The book is divided into three sections: - Industrial/Corn, Pastoral/Grass. Personal/The Forest, each of which brings out interesting sights and happenings in the food chain. The first section which is the Industrial/Corn section describes how corn is the most important ingredient in the industrial food chain, while the second section on Pastoral/Grass section talks about organic farming. The final section on Personal/The Forest finds the author describing how to make a meal out of whatever he could hunt, grown or gathered by him only. This article presents a book review on the first section only.
Michael Pollan shows us how difficult it is actually to choose what we eat given that nature has such a wide variety of bounty to offer. Yet if the American industry is scrutinized deeply, one basic ingredient seems to be the magical answer: - corn. The American food industry is strongly based on corn, and is used in various forms, from being fed to live stock, to being used in processed items such as soda or beer. The author describes how corn came to dominate the American markets and industrial food chain because of a combination of factors and pays a visit to George Naylor’s farm in Iowa to experience and learn about these factors first hand. He describes that human association of the corn is extremely essential as the plant cannot survive on its own.
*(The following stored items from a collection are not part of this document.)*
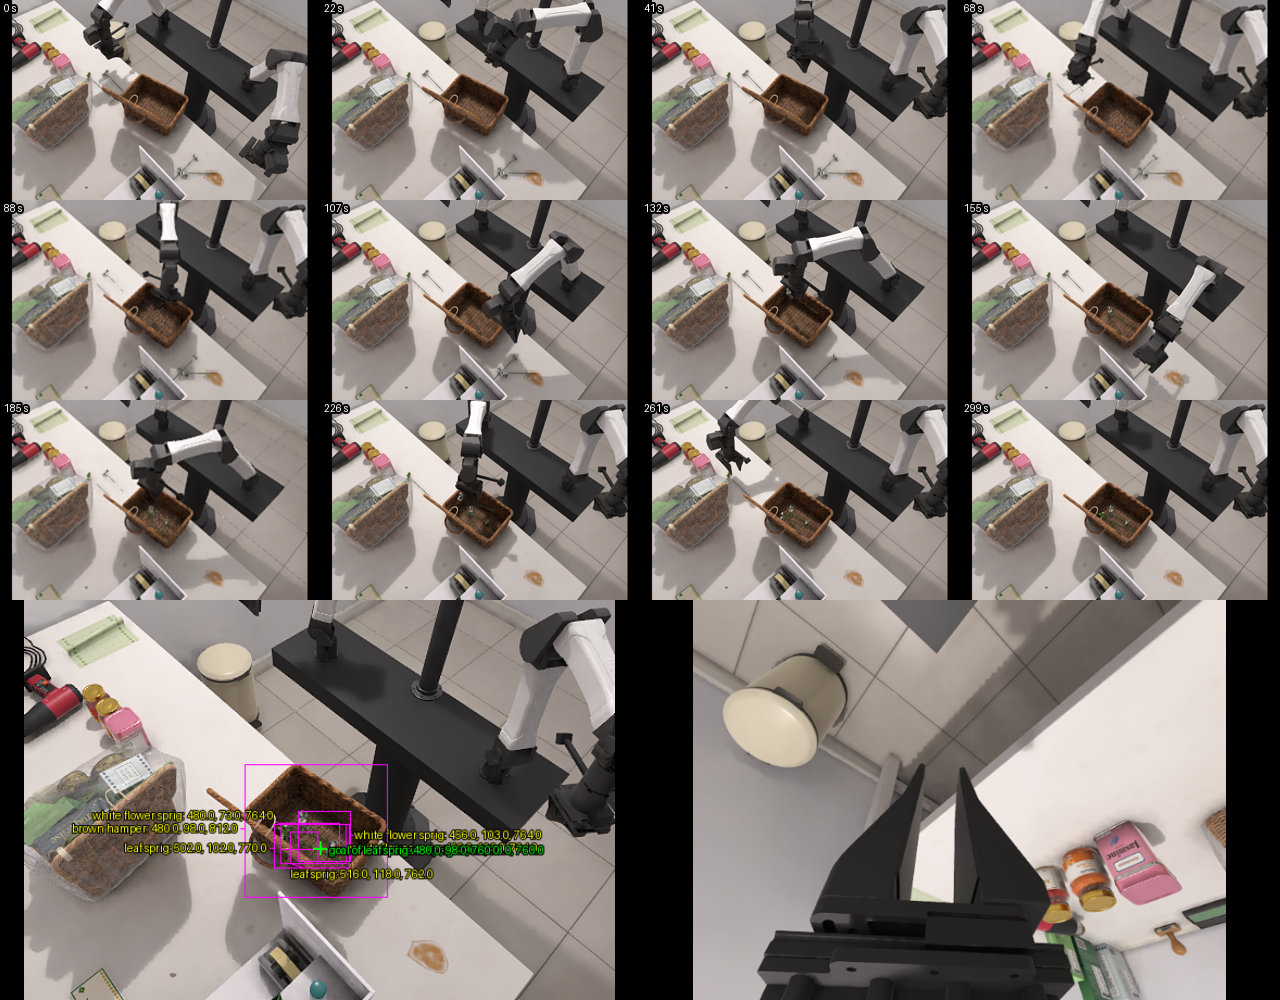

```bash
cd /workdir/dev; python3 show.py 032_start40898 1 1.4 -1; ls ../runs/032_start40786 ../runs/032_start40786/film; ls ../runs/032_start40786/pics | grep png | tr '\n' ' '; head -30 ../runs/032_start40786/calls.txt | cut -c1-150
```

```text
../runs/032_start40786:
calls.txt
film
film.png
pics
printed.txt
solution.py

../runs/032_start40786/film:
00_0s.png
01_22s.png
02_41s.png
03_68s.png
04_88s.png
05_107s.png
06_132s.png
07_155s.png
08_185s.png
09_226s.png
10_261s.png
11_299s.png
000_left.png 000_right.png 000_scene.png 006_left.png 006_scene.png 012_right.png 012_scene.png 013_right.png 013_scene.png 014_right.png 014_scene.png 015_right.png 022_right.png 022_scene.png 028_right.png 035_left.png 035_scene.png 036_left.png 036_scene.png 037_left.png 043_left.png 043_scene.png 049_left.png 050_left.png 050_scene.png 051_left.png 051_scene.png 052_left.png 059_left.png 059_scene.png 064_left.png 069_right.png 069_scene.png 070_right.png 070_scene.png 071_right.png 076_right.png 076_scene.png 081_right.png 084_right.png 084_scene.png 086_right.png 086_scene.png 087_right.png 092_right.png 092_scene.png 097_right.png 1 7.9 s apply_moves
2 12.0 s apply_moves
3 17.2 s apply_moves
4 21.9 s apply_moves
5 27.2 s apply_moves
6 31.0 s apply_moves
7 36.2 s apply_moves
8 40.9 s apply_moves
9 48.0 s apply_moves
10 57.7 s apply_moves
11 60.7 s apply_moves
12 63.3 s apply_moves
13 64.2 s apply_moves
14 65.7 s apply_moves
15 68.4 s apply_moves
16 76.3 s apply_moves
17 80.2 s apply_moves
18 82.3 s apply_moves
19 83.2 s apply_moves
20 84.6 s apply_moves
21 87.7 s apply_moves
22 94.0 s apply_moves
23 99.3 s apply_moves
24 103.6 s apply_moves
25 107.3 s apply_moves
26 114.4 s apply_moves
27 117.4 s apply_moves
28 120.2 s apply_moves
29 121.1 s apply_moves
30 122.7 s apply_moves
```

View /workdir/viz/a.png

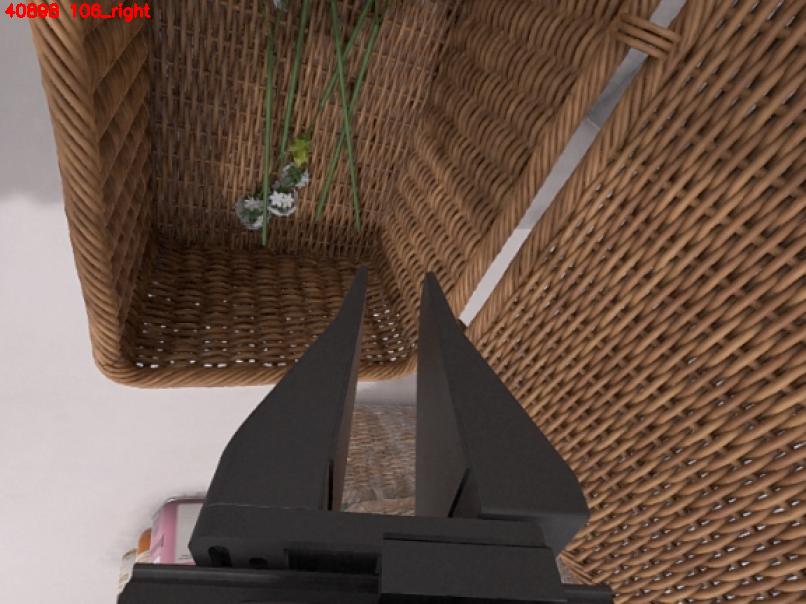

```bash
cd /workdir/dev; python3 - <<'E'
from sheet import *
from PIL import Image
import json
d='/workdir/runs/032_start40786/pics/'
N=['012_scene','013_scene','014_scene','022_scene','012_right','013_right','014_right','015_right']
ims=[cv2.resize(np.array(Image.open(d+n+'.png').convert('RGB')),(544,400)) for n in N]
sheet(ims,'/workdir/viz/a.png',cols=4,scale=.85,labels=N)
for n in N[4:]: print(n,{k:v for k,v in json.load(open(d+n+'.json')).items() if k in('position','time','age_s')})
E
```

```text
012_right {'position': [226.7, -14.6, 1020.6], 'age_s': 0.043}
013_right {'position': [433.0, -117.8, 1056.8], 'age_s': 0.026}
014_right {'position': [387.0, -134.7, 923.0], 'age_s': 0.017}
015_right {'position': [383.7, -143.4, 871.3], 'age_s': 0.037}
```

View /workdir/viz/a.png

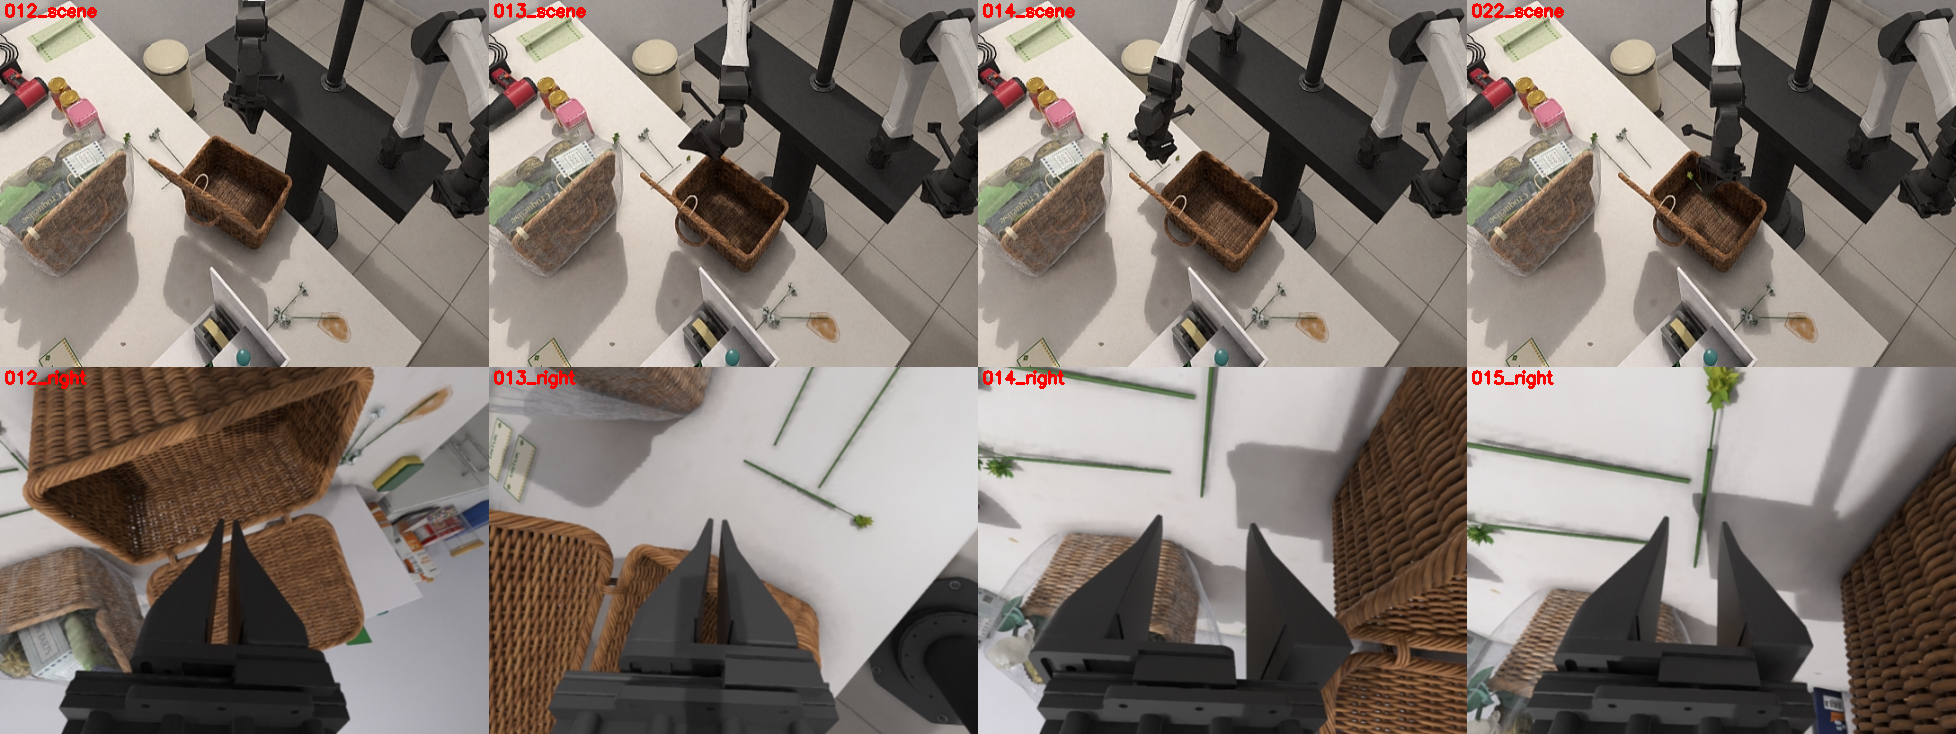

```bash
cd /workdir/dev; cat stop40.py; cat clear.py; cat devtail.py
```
The seeds need to be planted one at a time by humans and only that way the next crop can be grown.
The author goes on to describe how every component of a burger meal is made from or based on corn. He analyzes a meal from McDonalds and goes to show that all the items on the meal are corn based. Pollan also spends time in a feedlot, analyzing the conditions in which animals are kept prior to their slaughter, and observes how feeding them corn is injurious for animals which are meant to consume grass. This leads to animals falling sick and therefore treated with antibiotics which lead to further complications as too much usage of the antibiotics have led to diseases such as mad-cow disease and others which would not have happened if the cows had been allowed their usual diet.
To summarize the first section, it would be said that the author has opened the reader’s eyes literally in terms of the products we think we are eating versus the ingredient that it actually is. Be it beer, Twinkies or McNuggets, the basic and strongest ingredient remains corn. Even the livestock is given a diet of corn as it is more pocket-friendly. This makes us re-think our eating habits and wonder why we are restraining ourselves when nature has such huge array of choices to offer. Michael Pollan’s Omnivore’s Dilemma is an excellent read if we consider ourselves as responsible consumers.